After going through the process of the internal ML platform design, there are a few lessons to share. 

Do not discount open-source. It is possible to design a complete ML platform using open-source tools. 

“People tend to discount open-source. I would say that the current offerings of the open-source tools are very much comparable to what commercial providers offer.”

There is also no need to re-implement everything. For example, DeepL considered building an ML monitoring tool from scratch. However, the team decided it would take too much time and effort. 

“I noticed how quickly Evidently evolved. So we realized that by the time we would build the very early release, Evidently would go much more forward. It didn’t make sense to reinvent the wheel. <…> It was clear that the tool would be modular and flexible: that requires a lot of design thinking.”

Think about monitoring early. Without it, ML systems risk operating under the wrong assumptions and providing erroneous results. You might even discover that many of your initial hypotheses are wrong – but you need monitoring to become this “magnifying glass” to bring visibility into your production data. 

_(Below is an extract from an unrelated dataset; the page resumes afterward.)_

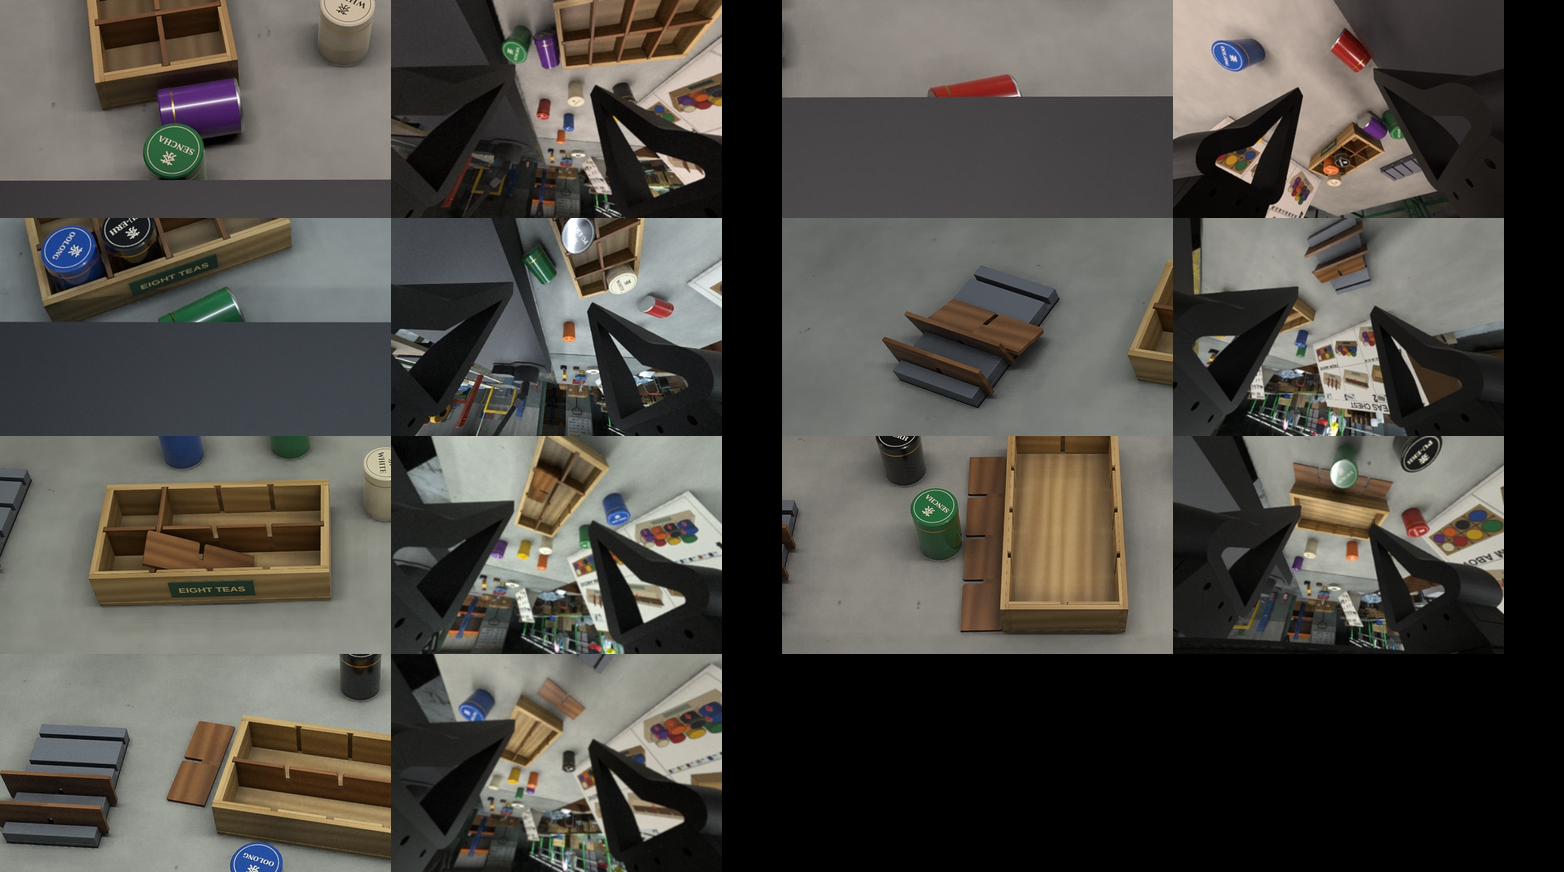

“Building monitoring infrastructure is very non-spoken about in MLOps. I know DevOps talks a lot about it, but in ML, it is more about how you serve your model, what the latency is, etc. However, when you start monitoring, you discover a completely different set of things you need to worry about. <…> To be honest, I’ll put monitoring before latency. I don't mind waiting for a response for more than five seconds. But if you have a really bad model that gives terrible predictions, you will lose far more money.”

ML monitoring should be end-to-end. It starts with logging the right things.

“As we have gone through several iterations of our infrastructure evolving, we always had this: “We wish we had done our logs in a certain way.” Had we spent more time thinking about what and how we need to monitor, I wonder if some issues wouldn’t exist.”

ML monitoring covers the ML lifecycle end-to-end: How does the data look? What is the output? Does the final outcome make sense? To be able to answer these questions, one needs to have a well-designed ML monitoring infrastructure in place. 

‍“Before shipping, I would think about monitoring. You need to know what and why you are doing. Monitoring infrastructure is very important. We’ve learned it the hard way. <…> At the end of the day, it is called “infrastructure” for a reason: it is not just the tool. There is a lot of heavy lifting that happens behind the scenes.”